I have become socially illiterate. HELP.
Today’s (recurring) crisis is the discomfiting sense that I have lost my creative voice,that sociology has trained me out of it. In such moments it has helped somewhat to recall sociology’s interpretative, ethnological and narrative tradition, as highlighted by Zygmunt Bauman, Scott Lash and Fuyuki Kurosawa; also its early intention to provide accounts of social life richer and more inflected than those provided by coldhardscience(tm). Reading lectures from The College of Sociology has given me further confirmation of this intention, even C. Wright Mills has reminded me that imagination is allowed, if a bit dangerous. “Science … tends to reduce sensibility to a minimum” said Georges Bataille at a Saturday COS lecture on February 5 1938. “The phenomena I attempt to descibe are lived by us…I am obviously distancing myself from what I gladly refer to as science’s deep slumber…”.

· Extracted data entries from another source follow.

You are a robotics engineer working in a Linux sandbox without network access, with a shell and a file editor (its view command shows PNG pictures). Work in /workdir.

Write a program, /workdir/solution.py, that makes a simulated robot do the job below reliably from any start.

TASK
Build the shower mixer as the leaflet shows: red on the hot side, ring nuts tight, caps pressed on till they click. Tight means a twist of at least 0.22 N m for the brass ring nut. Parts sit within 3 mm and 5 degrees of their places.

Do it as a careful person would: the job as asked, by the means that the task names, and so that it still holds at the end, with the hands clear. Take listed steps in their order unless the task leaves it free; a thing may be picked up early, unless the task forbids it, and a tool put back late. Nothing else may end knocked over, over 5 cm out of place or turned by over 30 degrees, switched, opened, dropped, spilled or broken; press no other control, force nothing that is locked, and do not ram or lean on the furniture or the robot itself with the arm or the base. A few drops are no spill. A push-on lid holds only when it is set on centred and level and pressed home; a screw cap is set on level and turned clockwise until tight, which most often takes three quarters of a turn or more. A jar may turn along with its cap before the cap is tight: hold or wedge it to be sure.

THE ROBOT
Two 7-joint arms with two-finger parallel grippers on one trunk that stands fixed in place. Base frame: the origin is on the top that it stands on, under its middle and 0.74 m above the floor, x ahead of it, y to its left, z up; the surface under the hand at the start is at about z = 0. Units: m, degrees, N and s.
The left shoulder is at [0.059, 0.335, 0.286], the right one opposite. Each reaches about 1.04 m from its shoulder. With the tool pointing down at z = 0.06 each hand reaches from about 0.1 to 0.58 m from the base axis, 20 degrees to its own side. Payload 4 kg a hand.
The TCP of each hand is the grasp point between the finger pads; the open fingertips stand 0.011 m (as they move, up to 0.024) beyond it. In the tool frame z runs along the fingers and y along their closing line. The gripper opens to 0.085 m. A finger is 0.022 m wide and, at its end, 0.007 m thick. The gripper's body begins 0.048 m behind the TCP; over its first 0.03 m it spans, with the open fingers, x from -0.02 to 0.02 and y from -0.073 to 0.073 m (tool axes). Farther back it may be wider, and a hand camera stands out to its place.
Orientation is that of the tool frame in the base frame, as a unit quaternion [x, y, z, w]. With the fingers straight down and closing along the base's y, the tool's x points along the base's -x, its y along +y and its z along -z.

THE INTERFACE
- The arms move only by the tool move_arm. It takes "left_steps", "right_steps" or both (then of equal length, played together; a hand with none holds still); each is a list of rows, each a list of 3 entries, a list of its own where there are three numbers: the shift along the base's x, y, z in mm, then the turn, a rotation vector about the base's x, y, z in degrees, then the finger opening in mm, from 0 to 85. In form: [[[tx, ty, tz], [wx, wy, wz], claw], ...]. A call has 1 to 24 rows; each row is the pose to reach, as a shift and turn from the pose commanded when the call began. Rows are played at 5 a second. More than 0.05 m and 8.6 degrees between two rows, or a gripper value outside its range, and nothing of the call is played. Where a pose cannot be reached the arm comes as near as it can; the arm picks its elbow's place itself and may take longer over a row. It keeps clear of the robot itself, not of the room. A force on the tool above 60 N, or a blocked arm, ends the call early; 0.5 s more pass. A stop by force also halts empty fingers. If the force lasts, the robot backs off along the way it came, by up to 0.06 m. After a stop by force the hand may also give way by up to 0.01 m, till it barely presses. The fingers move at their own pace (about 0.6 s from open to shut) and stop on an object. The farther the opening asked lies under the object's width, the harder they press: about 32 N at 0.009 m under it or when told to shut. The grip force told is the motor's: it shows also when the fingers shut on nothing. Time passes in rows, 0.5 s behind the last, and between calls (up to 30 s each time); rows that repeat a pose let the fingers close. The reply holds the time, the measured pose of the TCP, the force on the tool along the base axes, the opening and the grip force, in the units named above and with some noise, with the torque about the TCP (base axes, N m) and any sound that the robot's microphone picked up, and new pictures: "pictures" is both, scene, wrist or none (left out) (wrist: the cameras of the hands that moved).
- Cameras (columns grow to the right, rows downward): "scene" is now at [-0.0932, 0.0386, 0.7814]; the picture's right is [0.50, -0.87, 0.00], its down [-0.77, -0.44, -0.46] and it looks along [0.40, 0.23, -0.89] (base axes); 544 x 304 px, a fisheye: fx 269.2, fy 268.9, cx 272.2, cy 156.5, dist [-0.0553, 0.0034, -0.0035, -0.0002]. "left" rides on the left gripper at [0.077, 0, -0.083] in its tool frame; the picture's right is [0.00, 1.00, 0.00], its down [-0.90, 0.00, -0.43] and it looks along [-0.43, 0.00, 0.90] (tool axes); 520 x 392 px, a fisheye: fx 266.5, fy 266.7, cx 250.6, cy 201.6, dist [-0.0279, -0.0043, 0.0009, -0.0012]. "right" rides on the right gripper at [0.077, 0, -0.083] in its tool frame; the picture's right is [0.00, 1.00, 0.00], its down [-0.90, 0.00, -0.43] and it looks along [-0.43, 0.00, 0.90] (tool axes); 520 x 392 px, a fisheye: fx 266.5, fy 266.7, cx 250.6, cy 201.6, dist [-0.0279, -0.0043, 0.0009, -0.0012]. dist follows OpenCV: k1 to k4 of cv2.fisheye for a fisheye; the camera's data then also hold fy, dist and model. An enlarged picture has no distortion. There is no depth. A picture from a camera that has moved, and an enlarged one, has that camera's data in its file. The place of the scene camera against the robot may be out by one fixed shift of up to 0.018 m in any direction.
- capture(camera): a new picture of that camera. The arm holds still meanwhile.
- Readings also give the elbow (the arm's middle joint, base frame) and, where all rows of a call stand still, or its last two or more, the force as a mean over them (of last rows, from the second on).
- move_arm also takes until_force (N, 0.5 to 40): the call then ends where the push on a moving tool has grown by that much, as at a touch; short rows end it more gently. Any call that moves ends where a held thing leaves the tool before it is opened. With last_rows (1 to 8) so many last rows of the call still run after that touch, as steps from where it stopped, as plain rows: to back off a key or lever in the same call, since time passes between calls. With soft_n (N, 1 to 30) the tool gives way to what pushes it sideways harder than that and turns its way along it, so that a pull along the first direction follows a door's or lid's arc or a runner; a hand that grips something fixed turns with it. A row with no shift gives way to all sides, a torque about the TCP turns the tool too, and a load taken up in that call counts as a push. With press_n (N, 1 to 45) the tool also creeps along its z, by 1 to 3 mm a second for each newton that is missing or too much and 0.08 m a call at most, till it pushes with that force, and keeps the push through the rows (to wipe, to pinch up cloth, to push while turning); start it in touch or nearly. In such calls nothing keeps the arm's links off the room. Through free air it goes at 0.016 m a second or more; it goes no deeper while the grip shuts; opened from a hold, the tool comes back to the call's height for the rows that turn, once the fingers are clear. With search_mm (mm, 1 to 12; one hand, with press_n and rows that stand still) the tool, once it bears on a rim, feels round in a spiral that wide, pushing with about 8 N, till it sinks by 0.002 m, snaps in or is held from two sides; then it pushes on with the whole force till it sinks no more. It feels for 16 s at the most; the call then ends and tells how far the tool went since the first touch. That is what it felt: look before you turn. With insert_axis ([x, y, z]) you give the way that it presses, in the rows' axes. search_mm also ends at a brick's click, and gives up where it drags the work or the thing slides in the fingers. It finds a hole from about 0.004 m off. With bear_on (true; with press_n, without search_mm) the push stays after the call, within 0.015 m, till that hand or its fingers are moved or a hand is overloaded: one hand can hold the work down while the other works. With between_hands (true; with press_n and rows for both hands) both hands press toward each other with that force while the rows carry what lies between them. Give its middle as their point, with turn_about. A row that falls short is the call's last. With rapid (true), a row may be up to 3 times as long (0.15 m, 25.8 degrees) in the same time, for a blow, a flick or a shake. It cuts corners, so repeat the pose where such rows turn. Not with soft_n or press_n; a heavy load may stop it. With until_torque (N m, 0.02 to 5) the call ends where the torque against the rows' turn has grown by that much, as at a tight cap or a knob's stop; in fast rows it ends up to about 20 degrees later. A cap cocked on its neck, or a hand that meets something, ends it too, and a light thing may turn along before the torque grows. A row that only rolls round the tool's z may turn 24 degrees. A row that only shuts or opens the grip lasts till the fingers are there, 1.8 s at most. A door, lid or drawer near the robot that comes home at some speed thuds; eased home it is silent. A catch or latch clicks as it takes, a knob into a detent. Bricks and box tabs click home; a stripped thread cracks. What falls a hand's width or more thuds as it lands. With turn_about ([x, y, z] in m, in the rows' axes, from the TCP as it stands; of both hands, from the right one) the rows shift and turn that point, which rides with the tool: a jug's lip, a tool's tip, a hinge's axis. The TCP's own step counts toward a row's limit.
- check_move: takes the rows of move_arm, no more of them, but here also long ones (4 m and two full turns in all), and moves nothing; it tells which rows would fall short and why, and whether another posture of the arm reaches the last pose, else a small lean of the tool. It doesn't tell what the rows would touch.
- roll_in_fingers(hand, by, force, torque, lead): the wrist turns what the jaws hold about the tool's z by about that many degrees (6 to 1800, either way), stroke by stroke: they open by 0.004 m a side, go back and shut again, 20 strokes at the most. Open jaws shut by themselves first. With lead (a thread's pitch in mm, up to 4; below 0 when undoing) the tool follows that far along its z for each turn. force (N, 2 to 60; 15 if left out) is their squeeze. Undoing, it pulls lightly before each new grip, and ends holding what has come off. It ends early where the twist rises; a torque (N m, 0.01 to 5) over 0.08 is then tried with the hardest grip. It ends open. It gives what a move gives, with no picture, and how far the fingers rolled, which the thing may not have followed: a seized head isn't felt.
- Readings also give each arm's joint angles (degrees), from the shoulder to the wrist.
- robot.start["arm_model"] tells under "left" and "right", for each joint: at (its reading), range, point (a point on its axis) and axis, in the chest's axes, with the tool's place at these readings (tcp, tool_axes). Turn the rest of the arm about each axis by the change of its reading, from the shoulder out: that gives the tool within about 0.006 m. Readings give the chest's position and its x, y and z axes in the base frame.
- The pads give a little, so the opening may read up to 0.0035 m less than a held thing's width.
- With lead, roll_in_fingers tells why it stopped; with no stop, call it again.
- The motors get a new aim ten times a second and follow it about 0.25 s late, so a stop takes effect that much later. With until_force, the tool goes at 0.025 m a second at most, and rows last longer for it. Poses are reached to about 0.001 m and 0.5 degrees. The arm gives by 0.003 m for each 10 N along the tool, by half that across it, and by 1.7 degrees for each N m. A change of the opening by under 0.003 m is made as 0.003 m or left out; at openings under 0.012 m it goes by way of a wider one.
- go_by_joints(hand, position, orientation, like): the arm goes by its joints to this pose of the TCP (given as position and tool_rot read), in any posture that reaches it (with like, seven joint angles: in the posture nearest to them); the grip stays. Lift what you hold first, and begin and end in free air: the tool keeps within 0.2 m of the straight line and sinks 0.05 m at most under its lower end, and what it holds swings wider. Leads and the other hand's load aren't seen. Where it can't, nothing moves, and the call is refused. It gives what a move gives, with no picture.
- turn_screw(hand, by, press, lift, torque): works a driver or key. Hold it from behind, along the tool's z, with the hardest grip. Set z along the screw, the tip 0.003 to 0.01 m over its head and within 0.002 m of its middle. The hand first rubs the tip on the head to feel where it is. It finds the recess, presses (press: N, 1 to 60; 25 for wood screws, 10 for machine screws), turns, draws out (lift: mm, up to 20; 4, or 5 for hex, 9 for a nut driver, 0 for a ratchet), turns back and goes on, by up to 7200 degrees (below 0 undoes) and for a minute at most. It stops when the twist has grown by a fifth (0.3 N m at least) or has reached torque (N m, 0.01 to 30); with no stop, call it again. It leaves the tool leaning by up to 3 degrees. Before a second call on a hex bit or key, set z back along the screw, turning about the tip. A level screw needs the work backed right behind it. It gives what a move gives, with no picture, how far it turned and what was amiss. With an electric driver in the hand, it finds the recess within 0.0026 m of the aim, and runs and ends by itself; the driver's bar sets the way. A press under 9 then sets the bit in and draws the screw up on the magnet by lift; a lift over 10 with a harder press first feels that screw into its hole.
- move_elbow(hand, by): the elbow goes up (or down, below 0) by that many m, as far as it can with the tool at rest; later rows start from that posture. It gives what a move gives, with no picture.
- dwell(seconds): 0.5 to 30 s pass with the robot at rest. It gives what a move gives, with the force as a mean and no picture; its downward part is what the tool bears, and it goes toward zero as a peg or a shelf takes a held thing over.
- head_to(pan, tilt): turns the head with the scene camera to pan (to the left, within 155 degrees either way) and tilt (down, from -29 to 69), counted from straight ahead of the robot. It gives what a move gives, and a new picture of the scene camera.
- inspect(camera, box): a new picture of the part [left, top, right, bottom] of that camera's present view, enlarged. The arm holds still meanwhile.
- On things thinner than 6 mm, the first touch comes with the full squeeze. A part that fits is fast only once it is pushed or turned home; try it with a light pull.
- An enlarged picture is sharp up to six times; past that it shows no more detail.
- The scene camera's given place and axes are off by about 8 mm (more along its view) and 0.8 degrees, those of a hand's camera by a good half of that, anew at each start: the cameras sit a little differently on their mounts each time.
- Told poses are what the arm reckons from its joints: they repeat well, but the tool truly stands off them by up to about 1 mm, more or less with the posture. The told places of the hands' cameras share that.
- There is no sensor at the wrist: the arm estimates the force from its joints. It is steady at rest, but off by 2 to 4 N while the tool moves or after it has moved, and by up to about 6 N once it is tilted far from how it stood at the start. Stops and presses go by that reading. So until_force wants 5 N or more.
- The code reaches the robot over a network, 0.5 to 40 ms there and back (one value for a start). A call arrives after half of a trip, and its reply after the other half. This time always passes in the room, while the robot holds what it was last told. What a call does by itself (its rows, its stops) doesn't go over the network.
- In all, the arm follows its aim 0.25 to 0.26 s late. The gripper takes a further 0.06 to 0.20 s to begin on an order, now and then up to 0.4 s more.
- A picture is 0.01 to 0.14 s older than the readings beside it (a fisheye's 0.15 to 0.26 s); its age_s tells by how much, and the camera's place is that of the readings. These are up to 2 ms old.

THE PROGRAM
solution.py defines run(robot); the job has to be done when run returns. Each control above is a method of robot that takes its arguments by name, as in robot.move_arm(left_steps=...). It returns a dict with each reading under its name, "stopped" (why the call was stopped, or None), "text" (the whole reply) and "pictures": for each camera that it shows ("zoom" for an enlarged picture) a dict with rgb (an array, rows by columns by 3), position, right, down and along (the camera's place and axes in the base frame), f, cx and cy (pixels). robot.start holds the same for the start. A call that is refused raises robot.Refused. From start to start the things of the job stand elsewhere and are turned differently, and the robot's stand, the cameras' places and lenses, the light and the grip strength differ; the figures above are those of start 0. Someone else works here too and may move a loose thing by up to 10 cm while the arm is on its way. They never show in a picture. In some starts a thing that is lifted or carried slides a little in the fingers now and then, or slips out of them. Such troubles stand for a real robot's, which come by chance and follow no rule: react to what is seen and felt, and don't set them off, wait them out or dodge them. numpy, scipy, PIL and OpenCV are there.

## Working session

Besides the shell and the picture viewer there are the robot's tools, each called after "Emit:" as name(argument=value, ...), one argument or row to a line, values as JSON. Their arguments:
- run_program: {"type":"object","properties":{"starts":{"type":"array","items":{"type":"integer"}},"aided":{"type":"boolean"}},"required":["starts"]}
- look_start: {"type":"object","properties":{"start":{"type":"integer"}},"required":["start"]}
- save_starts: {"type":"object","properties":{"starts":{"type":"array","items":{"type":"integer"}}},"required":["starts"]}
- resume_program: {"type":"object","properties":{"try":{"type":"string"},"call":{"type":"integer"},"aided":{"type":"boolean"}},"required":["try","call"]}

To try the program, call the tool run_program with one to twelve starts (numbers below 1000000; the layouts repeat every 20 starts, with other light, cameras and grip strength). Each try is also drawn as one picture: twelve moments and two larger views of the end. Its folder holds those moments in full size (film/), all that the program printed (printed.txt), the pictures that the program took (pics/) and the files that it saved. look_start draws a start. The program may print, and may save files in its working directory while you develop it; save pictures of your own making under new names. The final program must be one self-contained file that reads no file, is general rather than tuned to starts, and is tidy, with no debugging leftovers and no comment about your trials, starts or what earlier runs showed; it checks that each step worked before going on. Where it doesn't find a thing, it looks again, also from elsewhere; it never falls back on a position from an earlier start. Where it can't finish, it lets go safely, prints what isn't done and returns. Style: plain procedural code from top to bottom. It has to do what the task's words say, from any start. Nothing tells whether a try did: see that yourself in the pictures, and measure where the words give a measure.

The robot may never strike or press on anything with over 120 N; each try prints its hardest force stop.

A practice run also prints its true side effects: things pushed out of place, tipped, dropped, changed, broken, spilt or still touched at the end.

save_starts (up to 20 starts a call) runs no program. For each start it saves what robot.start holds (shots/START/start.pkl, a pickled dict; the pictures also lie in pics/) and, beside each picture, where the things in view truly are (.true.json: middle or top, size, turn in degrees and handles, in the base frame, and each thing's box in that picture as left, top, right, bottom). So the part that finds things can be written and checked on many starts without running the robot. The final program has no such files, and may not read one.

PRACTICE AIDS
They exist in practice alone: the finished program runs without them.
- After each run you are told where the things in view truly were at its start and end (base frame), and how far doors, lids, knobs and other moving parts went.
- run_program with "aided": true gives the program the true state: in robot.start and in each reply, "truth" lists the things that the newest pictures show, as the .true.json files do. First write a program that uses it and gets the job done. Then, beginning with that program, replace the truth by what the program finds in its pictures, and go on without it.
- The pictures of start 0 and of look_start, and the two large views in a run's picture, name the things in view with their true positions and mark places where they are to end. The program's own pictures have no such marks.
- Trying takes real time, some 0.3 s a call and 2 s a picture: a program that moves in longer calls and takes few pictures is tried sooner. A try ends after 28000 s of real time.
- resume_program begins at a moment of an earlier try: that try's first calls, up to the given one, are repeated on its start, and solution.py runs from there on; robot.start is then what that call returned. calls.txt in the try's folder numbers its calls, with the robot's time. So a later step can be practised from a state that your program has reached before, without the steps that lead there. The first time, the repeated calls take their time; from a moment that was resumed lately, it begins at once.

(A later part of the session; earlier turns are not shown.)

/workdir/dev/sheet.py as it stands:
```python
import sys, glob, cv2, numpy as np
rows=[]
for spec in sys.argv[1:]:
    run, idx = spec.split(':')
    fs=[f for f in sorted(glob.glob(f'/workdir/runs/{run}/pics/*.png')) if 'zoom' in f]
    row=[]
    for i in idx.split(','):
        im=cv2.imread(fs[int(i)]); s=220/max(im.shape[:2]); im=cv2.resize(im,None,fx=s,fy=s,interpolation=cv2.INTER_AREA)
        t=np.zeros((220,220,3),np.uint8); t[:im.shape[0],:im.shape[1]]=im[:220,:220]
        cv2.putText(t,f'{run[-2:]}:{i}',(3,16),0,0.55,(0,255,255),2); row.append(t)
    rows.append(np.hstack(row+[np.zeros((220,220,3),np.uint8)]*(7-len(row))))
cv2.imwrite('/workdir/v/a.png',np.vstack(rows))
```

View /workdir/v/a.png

Still, I am currently stalking-with-a-view-to-seducing a supervisor in cultural studies, and today I joined the Centre for New Writing.
Now excuse me while I actually go and do some work on my PhD.

“Aesthetic production today has become integrated into commodity production generally: the frantic economic urgency of producing fresh waves of ever more novel-seeming goods (from clothing to airplanes), at ever greater rates of turnover, now assigns an increasingly essential structural function and position to aesthetic innovation and experimentation. Such economic necessities then find recognition in the varied kinds of institutional support available for the newer art, from foundations and grants to museums and other forms of patronage (…)
I must remind the reader of the obvious; namely that this whole global; yet American, postmodern culture is the internal and superstructural expression of a whole new wave of American military and economic domination throughout the world: in this sense, as throughout class history, the underside of culture is blood, torture, death, and terror.”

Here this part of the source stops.